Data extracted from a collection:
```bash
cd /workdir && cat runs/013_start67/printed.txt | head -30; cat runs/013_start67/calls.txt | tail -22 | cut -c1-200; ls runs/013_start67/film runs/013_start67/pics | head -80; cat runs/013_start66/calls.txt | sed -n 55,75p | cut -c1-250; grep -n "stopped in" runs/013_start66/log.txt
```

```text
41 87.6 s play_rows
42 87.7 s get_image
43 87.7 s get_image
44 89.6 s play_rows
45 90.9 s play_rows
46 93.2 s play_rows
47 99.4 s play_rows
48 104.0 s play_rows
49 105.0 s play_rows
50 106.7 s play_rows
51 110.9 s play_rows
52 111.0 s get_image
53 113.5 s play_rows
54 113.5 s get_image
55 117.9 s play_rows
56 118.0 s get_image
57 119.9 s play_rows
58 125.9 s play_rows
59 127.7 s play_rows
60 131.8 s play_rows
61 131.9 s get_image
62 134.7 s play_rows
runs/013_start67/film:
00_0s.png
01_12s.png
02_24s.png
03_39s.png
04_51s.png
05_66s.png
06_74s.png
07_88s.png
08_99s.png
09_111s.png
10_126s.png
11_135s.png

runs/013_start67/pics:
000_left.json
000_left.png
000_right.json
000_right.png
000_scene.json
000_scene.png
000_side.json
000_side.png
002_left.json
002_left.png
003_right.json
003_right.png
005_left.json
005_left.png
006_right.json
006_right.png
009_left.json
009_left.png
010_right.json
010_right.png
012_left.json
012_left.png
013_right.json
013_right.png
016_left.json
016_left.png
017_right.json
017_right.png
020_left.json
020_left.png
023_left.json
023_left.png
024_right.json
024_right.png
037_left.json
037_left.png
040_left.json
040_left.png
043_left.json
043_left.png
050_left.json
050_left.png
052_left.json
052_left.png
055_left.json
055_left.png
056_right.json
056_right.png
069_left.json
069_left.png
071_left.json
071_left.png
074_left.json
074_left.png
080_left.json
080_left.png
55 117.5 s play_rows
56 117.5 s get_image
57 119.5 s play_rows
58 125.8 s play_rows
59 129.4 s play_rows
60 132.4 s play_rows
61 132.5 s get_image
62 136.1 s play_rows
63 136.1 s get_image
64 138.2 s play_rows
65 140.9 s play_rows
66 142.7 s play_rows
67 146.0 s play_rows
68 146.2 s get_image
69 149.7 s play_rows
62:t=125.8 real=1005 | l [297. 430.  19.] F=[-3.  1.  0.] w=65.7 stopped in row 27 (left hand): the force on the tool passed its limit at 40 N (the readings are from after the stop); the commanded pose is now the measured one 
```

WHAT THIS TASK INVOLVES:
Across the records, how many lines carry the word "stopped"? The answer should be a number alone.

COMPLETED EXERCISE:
2